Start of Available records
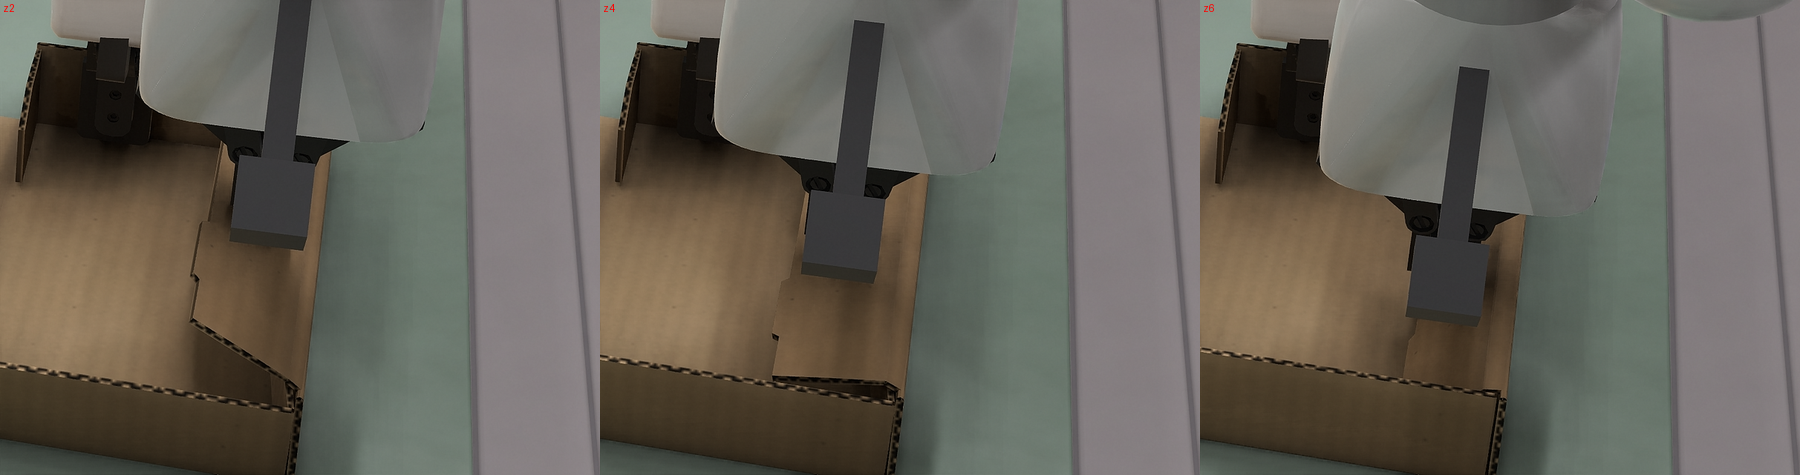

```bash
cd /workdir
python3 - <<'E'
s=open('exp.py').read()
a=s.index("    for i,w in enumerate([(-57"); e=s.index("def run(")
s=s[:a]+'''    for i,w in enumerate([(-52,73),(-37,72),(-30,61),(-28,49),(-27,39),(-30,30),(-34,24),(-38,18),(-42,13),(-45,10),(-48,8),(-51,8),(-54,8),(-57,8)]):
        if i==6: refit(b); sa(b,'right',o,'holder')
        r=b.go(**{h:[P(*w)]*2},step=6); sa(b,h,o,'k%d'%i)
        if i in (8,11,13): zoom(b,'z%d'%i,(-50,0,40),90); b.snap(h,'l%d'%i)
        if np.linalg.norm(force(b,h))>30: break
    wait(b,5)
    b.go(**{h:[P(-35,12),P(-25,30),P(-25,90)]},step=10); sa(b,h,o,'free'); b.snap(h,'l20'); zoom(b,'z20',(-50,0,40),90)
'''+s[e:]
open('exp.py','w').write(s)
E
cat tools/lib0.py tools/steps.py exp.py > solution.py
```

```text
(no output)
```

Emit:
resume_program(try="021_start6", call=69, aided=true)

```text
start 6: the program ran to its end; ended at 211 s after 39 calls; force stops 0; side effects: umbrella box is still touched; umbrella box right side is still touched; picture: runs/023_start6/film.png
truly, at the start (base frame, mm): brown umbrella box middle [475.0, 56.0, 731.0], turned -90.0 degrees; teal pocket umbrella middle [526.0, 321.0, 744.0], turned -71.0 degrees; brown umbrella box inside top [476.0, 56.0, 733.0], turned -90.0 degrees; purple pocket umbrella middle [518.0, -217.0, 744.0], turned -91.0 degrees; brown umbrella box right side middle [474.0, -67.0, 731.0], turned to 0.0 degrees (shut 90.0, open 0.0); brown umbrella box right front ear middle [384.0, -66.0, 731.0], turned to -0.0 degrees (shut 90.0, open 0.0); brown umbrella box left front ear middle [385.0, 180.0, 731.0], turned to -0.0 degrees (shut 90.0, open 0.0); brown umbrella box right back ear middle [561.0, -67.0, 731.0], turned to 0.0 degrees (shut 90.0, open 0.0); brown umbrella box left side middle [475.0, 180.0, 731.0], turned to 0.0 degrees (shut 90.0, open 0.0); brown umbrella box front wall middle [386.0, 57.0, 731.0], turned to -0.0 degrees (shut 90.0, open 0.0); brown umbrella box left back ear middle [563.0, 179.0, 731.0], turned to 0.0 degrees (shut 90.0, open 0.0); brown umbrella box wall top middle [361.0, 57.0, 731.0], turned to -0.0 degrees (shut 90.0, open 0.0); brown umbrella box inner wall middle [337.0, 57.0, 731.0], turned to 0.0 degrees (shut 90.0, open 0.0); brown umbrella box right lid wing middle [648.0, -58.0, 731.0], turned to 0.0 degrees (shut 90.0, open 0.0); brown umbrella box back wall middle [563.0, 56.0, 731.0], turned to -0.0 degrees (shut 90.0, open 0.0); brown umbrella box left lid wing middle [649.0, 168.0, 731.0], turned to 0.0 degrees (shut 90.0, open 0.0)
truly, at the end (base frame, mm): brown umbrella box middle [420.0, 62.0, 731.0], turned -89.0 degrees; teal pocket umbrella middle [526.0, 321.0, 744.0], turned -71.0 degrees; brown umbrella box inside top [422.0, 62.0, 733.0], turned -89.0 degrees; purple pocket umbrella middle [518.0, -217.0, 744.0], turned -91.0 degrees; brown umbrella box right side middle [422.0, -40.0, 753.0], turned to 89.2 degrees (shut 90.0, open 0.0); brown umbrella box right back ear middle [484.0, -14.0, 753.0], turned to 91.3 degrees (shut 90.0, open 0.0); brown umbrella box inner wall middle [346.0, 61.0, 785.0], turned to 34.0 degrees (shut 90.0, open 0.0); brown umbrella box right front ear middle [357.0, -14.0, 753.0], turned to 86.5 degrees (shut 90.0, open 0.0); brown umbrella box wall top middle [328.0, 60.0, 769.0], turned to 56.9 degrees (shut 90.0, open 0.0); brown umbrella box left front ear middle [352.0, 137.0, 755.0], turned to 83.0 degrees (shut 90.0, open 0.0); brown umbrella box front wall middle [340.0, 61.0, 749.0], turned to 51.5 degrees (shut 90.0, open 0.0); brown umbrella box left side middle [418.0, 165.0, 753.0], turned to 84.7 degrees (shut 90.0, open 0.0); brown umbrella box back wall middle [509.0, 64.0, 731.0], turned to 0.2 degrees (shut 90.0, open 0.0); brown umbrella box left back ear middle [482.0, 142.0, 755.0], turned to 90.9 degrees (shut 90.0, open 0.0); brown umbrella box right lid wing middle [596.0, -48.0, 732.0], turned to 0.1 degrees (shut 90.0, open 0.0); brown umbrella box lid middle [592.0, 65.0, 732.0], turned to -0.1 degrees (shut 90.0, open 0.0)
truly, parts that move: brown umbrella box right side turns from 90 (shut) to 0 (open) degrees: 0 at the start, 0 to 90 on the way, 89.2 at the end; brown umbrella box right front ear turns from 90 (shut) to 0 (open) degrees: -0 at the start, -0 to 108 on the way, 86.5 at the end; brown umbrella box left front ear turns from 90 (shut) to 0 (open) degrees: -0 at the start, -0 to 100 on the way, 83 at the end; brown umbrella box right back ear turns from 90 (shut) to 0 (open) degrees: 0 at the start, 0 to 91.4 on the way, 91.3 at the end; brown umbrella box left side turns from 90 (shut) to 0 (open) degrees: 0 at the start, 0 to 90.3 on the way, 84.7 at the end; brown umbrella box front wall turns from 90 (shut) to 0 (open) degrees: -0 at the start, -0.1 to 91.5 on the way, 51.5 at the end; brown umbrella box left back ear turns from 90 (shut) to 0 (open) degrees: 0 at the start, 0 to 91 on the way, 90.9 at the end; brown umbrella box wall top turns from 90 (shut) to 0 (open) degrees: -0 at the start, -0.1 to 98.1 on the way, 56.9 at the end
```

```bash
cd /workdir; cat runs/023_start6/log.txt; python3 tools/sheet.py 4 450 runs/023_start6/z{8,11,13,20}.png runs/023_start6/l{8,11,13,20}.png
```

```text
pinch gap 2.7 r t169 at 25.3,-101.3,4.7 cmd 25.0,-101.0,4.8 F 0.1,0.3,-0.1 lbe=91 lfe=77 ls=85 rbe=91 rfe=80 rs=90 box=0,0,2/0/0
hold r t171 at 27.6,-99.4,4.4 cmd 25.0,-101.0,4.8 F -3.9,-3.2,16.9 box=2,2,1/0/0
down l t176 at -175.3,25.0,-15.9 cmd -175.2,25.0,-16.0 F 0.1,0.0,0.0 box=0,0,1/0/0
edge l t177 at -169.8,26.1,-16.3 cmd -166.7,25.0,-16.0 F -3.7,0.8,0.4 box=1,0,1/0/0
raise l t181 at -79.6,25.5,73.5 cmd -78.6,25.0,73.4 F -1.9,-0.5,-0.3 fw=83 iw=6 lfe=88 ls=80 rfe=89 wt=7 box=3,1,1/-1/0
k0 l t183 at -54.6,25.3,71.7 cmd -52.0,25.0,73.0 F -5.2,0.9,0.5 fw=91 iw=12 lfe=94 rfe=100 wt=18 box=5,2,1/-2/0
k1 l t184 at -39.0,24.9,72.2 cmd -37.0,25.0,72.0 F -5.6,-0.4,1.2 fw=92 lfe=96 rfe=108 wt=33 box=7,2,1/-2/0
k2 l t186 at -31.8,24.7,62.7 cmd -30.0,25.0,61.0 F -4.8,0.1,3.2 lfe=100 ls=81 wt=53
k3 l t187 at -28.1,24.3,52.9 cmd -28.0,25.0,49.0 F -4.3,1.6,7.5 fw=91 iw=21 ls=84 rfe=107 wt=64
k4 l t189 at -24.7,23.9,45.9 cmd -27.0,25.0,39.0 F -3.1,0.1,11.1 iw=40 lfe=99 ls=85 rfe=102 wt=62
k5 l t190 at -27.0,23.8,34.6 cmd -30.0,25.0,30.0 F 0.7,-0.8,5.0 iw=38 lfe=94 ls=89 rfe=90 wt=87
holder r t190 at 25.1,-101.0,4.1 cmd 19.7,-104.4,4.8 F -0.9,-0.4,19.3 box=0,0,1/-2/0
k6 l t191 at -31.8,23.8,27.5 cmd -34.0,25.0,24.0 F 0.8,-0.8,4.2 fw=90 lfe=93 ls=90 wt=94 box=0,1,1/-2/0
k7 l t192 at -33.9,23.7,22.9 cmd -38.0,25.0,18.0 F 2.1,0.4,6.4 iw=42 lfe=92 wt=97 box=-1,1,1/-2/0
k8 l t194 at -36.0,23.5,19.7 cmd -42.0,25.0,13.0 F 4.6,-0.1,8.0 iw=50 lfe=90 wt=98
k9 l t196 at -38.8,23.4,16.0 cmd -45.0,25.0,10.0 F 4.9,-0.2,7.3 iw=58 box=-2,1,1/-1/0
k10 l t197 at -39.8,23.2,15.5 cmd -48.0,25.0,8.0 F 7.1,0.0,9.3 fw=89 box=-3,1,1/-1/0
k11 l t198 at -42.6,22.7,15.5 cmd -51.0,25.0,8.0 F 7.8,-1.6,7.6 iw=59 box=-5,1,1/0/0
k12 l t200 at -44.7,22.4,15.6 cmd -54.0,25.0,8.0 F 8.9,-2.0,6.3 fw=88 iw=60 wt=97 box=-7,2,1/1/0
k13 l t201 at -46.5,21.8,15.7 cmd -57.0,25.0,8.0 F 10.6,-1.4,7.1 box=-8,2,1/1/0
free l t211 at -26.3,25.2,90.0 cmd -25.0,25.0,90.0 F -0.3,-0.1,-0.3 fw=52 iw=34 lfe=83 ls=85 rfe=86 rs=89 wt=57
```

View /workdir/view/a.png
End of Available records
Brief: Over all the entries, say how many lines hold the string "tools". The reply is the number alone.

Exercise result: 2